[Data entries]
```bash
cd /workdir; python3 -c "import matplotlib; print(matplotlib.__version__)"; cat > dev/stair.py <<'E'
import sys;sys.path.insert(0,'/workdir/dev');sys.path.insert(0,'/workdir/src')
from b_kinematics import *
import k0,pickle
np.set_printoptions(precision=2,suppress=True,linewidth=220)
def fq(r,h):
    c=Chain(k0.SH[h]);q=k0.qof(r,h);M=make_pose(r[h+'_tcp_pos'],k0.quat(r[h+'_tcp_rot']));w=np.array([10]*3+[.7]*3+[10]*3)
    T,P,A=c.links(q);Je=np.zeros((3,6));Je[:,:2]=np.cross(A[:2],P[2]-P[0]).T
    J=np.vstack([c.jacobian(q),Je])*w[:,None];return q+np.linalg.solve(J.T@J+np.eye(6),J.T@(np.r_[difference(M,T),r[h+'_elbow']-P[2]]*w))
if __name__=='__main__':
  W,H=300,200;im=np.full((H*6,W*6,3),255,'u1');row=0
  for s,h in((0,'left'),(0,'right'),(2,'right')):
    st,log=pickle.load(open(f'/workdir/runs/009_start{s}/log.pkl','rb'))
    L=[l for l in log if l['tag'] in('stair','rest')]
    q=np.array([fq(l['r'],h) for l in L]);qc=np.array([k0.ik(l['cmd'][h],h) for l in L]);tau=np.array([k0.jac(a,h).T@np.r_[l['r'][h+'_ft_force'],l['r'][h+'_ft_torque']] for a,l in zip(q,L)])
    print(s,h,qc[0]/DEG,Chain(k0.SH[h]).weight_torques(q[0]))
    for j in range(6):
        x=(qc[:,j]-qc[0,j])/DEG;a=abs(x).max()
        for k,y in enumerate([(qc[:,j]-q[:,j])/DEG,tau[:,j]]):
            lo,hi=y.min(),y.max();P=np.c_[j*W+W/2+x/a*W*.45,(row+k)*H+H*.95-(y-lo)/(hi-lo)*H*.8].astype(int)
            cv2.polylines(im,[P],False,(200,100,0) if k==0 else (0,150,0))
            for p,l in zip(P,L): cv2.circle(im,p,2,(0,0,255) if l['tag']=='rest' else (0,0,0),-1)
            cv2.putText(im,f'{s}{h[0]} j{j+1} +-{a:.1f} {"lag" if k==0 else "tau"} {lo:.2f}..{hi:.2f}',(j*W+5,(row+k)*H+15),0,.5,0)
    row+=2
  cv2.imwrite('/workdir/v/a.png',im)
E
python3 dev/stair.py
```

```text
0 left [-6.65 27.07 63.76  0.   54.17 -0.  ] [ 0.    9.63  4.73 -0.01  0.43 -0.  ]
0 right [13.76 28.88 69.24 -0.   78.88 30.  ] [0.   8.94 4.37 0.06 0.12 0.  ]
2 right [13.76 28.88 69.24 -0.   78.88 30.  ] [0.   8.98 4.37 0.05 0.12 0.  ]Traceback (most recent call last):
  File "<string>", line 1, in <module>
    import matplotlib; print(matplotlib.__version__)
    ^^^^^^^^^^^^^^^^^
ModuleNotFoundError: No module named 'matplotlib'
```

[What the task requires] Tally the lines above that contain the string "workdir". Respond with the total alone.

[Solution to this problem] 4